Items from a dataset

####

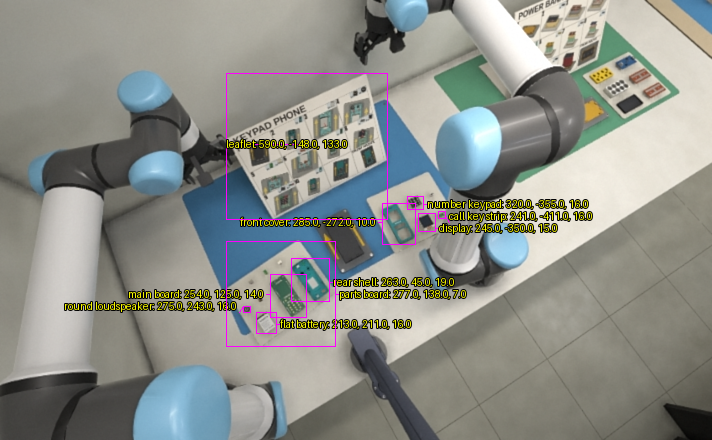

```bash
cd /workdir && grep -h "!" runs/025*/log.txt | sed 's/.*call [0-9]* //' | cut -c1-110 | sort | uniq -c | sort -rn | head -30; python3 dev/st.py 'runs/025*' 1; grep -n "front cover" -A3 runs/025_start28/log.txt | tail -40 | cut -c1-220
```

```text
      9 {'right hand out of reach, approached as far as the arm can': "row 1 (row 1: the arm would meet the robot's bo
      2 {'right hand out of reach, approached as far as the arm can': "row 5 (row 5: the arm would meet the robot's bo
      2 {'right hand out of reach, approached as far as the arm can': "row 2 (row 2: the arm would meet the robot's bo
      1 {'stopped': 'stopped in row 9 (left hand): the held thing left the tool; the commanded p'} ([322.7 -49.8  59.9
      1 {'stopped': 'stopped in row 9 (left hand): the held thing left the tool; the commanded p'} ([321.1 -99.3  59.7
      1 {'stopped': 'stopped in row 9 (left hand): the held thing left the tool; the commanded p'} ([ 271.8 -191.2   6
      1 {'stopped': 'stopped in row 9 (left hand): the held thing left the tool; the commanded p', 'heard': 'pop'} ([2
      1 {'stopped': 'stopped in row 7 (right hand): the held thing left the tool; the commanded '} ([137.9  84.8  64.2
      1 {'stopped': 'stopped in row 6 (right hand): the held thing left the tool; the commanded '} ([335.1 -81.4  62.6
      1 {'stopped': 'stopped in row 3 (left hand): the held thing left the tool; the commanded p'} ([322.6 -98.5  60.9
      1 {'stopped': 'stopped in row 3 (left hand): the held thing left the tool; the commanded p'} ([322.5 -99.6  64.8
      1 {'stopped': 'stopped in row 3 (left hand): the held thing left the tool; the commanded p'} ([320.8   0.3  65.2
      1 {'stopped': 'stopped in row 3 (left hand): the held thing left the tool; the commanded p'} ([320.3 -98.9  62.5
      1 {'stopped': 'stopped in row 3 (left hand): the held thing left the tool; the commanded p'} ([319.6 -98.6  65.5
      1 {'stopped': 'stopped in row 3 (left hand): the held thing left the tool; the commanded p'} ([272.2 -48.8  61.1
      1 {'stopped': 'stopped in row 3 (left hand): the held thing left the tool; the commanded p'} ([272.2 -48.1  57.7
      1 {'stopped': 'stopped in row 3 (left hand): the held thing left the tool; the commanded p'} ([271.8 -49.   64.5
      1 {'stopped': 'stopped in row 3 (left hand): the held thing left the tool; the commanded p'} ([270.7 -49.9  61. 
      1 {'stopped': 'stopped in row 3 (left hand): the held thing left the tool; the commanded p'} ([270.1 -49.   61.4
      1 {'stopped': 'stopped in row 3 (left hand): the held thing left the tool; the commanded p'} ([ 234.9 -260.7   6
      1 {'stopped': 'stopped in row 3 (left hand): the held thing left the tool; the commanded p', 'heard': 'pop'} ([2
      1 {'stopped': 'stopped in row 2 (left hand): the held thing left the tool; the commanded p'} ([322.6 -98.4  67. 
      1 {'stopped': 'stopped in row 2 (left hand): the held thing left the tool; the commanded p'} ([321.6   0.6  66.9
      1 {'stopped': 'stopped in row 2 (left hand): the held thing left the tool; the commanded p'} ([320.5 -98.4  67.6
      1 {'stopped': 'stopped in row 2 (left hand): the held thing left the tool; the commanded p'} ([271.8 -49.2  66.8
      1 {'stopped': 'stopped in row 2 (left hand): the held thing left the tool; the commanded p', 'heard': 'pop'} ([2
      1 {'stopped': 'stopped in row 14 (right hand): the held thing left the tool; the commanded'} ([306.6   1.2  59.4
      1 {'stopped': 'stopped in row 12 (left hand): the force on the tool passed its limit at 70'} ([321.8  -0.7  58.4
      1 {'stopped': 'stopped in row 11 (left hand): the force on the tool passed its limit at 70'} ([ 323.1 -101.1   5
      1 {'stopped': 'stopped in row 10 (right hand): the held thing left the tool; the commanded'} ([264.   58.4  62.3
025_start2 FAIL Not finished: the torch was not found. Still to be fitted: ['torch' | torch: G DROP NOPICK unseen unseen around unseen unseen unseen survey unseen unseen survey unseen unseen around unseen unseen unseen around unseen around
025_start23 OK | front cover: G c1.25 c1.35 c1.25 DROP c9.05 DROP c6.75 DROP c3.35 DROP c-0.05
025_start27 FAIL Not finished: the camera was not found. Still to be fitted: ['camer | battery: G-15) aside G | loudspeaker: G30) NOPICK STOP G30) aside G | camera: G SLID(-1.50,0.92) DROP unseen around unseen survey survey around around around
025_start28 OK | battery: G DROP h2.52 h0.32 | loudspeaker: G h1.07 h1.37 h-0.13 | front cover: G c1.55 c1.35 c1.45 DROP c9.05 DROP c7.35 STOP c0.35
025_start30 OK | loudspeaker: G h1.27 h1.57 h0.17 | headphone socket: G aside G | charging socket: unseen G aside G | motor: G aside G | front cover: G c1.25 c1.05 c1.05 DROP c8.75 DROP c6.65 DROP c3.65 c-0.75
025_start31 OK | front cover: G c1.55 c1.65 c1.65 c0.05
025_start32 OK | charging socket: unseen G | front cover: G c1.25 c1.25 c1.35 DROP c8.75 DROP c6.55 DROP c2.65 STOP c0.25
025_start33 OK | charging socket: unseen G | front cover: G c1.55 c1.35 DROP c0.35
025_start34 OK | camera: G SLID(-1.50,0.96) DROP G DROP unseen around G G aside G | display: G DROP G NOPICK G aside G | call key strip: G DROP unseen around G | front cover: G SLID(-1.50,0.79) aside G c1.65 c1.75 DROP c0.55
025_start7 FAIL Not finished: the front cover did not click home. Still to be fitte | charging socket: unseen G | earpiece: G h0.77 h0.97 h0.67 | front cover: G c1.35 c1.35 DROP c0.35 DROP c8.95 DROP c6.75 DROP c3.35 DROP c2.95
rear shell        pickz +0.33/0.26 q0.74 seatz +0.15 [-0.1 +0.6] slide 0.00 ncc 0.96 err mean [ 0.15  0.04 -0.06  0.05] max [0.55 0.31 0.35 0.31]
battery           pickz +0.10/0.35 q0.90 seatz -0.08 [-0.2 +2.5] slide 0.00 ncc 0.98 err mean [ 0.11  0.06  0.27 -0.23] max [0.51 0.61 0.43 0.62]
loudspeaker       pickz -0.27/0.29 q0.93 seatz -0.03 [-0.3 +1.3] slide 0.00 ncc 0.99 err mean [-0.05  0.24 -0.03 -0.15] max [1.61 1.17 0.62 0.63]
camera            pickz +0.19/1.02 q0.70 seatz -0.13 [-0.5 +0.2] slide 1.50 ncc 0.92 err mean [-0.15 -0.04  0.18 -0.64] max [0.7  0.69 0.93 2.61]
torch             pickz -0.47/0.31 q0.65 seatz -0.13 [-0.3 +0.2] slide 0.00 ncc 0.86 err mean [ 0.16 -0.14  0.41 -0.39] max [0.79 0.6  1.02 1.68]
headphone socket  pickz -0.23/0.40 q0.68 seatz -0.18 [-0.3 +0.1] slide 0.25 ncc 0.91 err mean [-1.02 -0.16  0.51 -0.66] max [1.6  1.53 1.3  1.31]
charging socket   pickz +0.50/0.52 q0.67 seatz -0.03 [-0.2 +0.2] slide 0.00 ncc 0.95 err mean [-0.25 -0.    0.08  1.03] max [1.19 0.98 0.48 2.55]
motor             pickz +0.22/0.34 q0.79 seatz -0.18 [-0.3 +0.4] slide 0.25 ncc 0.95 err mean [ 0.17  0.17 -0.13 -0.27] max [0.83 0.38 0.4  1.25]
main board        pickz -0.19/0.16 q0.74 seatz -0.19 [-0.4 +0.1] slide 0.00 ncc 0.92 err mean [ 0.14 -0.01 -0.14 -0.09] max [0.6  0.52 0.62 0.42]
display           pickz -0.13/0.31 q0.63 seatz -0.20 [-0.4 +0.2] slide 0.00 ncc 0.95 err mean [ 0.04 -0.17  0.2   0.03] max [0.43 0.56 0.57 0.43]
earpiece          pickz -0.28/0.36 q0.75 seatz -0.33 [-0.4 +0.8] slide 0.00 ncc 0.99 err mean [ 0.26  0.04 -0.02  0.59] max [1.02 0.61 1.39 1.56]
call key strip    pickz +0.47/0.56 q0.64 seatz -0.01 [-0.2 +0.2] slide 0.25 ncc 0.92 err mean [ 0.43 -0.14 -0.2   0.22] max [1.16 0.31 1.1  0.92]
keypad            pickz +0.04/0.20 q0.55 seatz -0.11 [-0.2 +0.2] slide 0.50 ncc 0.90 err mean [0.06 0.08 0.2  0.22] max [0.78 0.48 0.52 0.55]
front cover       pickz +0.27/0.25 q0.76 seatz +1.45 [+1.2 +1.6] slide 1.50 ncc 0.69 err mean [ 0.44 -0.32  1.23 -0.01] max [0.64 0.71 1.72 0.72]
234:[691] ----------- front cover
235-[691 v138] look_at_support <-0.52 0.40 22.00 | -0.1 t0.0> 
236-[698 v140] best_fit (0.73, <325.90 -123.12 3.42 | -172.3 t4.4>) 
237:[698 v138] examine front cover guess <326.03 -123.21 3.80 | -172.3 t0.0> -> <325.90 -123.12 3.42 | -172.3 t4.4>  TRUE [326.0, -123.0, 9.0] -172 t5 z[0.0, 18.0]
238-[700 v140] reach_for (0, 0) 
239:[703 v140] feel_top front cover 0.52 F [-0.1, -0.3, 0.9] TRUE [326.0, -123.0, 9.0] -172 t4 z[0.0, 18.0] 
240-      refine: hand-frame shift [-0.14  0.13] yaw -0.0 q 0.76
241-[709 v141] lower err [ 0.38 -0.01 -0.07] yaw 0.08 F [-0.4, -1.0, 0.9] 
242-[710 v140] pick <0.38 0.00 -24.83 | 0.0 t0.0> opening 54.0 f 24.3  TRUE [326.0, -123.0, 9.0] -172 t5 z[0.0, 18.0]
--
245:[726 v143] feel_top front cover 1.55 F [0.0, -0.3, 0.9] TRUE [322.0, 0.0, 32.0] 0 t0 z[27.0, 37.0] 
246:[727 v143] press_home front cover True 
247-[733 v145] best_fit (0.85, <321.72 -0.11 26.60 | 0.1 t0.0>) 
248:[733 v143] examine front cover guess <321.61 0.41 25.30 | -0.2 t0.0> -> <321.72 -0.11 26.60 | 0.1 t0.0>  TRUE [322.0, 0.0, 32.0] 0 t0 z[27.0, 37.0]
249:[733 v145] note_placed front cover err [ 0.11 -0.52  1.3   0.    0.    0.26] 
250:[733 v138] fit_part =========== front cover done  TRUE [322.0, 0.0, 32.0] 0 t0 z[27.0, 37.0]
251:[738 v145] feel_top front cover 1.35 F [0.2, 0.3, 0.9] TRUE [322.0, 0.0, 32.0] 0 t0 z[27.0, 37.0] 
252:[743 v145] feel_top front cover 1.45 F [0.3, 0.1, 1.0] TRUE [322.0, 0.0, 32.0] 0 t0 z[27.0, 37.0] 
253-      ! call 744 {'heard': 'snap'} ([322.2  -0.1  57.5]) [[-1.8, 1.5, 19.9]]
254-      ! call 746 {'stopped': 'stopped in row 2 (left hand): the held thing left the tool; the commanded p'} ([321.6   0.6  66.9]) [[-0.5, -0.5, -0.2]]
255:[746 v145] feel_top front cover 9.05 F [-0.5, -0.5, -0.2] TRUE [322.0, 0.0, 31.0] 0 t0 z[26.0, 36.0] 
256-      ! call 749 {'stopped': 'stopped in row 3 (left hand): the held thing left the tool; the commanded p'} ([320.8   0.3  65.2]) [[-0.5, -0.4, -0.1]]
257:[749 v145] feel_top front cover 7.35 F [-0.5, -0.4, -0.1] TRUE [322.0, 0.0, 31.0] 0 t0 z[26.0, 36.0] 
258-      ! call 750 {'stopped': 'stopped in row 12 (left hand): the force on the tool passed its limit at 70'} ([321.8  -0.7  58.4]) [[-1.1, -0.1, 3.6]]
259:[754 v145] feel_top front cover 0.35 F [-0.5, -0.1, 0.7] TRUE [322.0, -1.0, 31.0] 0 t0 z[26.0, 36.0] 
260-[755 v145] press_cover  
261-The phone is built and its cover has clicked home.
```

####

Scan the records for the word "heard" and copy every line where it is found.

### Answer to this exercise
      1 {'stopped': 'stopped in row 9 (left hand): the held thing left the tool; the commanded p', 'heard': 'pop'} ([2
      1 {'stopped': 'stopped in row 3 (left hand): the held thing left the tool; the commanded p', 'heard': 'pop'} ([2
      1 {'stopped': 'stopped in row 2 (left hand): the held thing left the tool; the commanded p', 'heard': 'pop'} ([2
253-      ! call 744 {'heard': 'snap'} ([322.2  -0.1  57.5]) [[-1.8, 1.5, 19.9]]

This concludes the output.